Сегодня их обычное место занято не было. Игнатий, сделай то, Игнатий, сделай это. Мой бедный-несчастный Хосе Мари так далеко, а ведь все его преступление состоит в том, что он боролся за Страну басков, ты-то это знаешь, Игнатий. И вот еще дочка – сам можешь на нее полюбоваться, хороша, правда? А младший сын носу в родительский дом не кажет и не звонит.
Тем временем Аранча спала в своем кресле рядом с матерью или делала вид, что спит, – в знак протеста. Злится небось на меня. А так как крикнуть она не может… Ну, увидят ее здесь, и что с того? Благословение Господа нашего, Отца, Сына и Святого Духа снисходит на вас. Месса для Мирен пролетела будто в одно мгновение. Она подождала, пока люди выйдут из церкви. До чего же нерасторопные, черт их побери. Когда церковь опустела, подошла к ризнице. А как же Аранча? Да ладно, никакой трагедии не случится, если и посидит пять минут одна.
Мирен сразу взяла быка за рога:
– Я из-за нее вся извелась, падре. Ночами спать перестала. И чует мое сердце, доведет она нас до беды, как пить дать доведет. Мы ведь сами жертвы этого государства, а теперь стали еще и жертвами жертв. Со всех сторон нам достается.
Наконец Мирен изложила священнику свою просьбу. Пусть падре сходит к той и поговорит; пусть выяснит, чего ради она каждый божий день приезжает в поселок; пусть убедит ее сидеть в своем Сан-Себастьяне и к нам сюда носа не совать.

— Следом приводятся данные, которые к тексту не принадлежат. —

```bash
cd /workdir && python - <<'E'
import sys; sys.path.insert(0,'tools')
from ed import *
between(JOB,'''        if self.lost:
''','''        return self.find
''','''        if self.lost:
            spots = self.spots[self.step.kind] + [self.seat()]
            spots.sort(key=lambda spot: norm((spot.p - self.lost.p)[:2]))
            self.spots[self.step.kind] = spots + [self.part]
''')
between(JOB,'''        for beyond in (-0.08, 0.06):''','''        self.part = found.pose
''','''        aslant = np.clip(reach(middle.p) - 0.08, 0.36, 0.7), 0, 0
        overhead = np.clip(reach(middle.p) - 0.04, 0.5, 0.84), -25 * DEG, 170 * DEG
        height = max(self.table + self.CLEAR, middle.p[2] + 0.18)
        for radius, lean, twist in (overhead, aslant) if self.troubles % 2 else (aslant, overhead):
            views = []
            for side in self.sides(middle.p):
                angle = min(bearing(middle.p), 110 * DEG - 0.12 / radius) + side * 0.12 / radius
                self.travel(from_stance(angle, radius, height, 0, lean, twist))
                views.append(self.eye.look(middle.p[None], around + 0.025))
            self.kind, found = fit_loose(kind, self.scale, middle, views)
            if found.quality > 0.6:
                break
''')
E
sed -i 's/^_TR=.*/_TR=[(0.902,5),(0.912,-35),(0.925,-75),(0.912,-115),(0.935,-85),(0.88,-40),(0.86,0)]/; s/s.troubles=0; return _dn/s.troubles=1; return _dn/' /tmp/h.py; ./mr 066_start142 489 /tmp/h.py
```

Священник, любивший, что называется, распускать руки, приобнял Мирен и обдал своим нечистым дыханием:
– Не беспокойся, Мирен. Я этим непременно займусь.
17. Прогулка
Очень славно – а разве нет? – иметь сына, который, несмотря на кучу дел, и очень важных дел, готов посвятить матери утро рабочего дня. Вот он, явился – тщательно одетый, хотя ботинки, конечно, к этому костюму никак не подходят. Вкуса у него, то есть того, что называется вкусом в одежде, нет и в помине. У кого-то сыновья становятся террористами. А у меня сын стал врачом. И я имею право об этом говорить, потому что это правда. Сорок восемь лет, хорошее положение, собственный дом… Правда, ни жены, ни детей до сих пор не завел. Один, вечно один. И даже путешествиями, как его сестра, не увлекается. Вот я и спрашиваю себя: а счастлив ли он, радует ли его хоть чем-нибудь жизнь?